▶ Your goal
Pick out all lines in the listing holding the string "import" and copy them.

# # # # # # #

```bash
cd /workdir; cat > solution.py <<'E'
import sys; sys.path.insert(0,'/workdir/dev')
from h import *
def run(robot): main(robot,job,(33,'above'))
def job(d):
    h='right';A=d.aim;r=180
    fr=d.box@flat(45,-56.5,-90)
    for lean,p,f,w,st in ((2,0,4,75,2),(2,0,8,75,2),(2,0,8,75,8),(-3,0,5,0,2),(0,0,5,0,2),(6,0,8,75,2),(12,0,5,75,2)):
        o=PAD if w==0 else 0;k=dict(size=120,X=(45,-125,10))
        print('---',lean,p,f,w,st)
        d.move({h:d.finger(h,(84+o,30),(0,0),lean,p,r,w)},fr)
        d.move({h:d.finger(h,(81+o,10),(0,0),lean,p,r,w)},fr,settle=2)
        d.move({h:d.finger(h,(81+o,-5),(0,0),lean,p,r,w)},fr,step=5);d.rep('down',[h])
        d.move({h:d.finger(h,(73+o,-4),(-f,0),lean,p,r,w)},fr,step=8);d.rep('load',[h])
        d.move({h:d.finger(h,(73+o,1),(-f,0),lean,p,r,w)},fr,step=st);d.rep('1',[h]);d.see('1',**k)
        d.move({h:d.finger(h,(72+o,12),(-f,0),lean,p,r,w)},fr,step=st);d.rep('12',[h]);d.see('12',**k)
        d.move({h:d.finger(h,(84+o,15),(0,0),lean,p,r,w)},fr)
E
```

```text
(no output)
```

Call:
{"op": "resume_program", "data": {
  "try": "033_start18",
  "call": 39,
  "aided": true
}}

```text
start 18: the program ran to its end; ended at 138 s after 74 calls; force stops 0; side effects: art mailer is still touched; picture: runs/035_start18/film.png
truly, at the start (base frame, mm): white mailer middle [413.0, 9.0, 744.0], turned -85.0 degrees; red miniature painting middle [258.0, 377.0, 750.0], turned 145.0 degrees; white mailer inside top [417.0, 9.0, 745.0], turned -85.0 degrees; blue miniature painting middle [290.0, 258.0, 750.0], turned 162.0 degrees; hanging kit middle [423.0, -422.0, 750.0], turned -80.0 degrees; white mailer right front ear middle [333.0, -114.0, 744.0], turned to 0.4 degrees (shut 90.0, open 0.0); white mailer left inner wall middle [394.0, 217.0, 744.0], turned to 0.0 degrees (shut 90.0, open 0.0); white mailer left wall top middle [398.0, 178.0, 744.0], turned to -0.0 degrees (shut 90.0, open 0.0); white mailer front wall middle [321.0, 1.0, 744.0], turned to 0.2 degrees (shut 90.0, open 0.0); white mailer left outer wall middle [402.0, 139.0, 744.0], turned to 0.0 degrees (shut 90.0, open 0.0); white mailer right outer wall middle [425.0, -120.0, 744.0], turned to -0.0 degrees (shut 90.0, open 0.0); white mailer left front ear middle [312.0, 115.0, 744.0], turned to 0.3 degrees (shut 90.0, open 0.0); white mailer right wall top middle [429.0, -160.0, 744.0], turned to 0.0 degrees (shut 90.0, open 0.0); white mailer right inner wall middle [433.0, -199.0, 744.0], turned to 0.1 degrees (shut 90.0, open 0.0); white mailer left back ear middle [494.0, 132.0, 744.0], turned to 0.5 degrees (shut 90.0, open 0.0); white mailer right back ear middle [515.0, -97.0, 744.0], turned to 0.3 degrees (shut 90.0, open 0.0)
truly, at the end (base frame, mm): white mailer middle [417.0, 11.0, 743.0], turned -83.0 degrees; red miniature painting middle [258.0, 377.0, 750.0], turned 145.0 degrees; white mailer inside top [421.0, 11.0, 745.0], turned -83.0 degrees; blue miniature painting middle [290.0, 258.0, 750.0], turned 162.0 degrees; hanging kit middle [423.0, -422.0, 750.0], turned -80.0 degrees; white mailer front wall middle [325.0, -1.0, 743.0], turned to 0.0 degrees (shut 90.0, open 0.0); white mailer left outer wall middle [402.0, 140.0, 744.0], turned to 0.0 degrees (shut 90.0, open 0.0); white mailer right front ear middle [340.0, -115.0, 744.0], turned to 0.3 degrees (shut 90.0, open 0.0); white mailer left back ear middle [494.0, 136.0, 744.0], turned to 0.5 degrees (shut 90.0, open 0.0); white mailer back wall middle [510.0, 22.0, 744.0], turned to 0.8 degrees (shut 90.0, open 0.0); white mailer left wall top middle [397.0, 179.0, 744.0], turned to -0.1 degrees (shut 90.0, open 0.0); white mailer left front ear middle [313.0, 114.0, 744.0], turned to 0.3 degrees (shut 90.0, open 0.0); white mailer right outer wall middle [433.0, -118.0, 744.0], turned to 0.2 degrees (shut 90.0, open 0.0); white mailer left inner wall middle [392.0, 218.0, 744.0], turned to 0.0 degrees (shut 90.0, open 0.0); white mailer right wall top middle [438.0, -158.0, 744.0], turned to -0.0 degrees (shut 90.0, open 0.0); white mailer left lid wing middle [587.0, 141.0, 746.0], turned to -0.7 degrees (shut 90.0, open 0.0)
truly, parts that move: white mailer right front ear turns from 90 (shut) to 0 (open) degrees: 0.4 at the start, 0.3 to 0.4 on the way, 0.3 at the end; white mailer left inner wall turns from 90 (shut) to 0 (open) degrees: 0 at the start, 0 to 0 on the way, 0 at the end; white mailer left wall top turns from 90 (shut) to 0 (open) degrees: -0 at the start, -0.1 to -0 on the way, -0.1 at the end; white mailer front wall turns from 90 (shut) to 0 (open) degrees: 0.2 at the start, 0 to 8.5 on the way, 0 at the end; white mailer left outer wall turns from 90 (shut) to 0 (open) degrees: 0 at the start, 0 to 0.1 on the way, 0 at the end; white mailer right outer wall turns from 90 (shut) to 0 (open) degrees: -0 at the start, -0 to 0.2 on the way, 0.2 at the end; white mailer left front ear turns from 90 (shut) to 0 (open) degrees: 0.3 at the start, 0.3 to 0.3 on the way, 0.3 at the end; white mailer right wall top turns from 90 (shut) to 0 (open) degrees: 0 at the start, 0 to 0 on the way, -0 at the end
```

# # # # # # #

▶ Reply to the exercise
import sys; sys.path.insert(0,'/workdir/dev')
from h import *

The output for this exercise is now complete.